No one is an island. We all achieve success through our own skill and hard work, but also through a network of people who teach, hire, refer, and otherwise help us along the way. But what if you had to distill your thousands of contacts down to just five? Here’s how three top networking experts would make the cuts.
Harvey Mackay, CEO of MackayMitchell Envelope Company and author of several other bestselling business books including Swim with the Sharks without Being Eaten Alive
Harvey Mackay has championed the importance of networking for decades. If you took away all of his business success, but left him with his network, "I’ll be back to what I was today in three to five years," he says. He chooses his five by role.
1. Best friend. It might be your spouse or a trusted friend, but you have to have a confidante and sounding board—one person in the world to whom you can tell everything and anything, Mackay says.
2. Doctor. Find a medical expert who can give you good counsel about your health and help you make well-informed decisions if you or a family member gets sick.
3. Legal expert. Whether you need business or personal legal advice, having a lawyer in your network helps you identify the type of legal counsel you need for any given situation. Your attorney can be a sounding board for tricky situations to ensure you act in your own best interest.
4. Mentor or coach. Everyone has room to grow, Mackay says. Find the person who can teach you what you need to know to get better and develop a relationship with him or her.
5. Business advisor. When you need to make decisions in your business or career, you need a straight-shooter to give you objective advice—even when it’s not what you want to hear—about the next best moves, he says.
Lynne Waymon, co-founder of ContactsCount, a Silver Springs, Maryland, human resources consulting firm and co-author of Make Your Contacts Count.
Lynne Waymon would construct her five by first looking at the end goal you wish to achieve. Then, "ask questions about that particular goal like: Who’s got a stake in accomplishing this? Who would benefit if I were able to accomplish this? Who’s got information or resources on this that I better tap into? Who am I going to have to get on board to make this thing work? Who would I enjoy working with?" she says. Then, she would choose her five based on how they fit the situation’s needs.
1. Champion. First, you need someone who has the experience and know-how to help you accomplish what you’re trying to do and who’s willing to help you.
2. Sponsor. You need a contact who can authorize the money and resources necessary for the outcome you want. This may be a longtime employee who knows everyone or someone very well-connected in the business world, she says.
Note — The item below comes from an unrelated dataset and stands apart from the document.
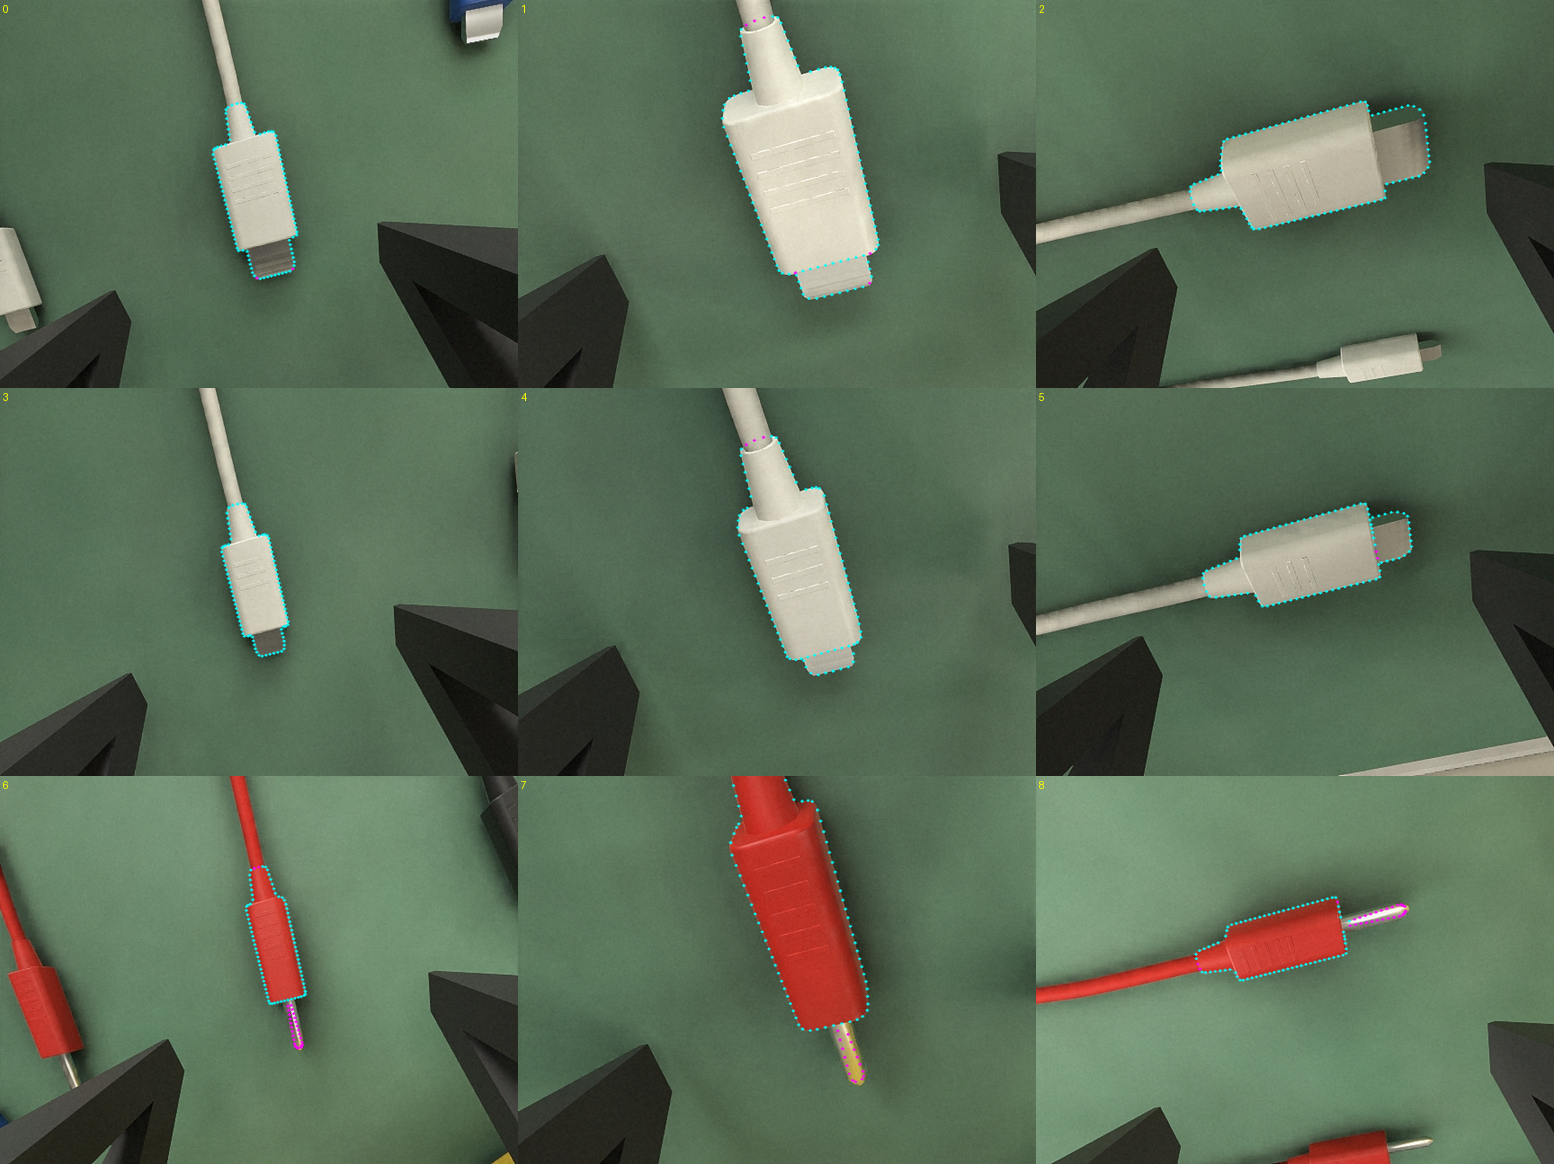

3. Critic. Find someone who will ask the hard questions, she says. You need a contact who will play devil’s advocate and challenge your thinking to ensure you haven’t overlooked anything.
4. Wise elder. This isn’t about age, but rather finding someone who has pulled off lots of important projects and has an intuitive and practical sense of things work. While your champion is more hands-on, the wise elder may be removed and can give you a big-picture view with the additional insight that comes from objectivity and experience.
5. Newbie. Never underestimate the value of a fresh perspective. Naïve questions can yield new insights, so get someone with a different background or less experience involved.
Dr. Ivan Misner, founder of Upland, California, business networking organization BNI, which has more than 6,950 chapters internationally, and co-author of the bestselling book Masters of Networking.
Think about your five "as if you were letting people into a room with one door and you or they could never leave," he says. You’d be pretty selective about who gets past the threshold. Misner would select people based on qualities rather than roles.
1. Values. Your five should have similar ethics, levels of ambition, and priorities, he says. If you’re a highly ethical person who wants to accomplish big things, you need to surround yourself with people who also have those values.
2. Diversity. Networks tend to be "clumpy"—in other words, people in a profession or region who know each other tend to know many people in common, Misner says. Choose people who don’t travel in the same circles as you and who have different experiences and backgrounds to expand your access to knowledge and circle of influence.
3. Achievement. Misner says it’s important to network "up," surrounding yourself with people who are more accomplished than you or have skills you’re trying to acquire. That can motivate you, teach you, and open doors.
4. Helpfulness. Building a network of people who have no interest in helping you if you need it isn’t a good use of your time or energy. Look for people you’d be willing to give advice, contacts or other assistance—and those who would do the same for you, he says.
5. Respect. Your five should each be people you respect and who respect you. Why connect yourself with people who don’t fit both of those criteria, Misner points out. Without respect, the relationship is not likely to survive.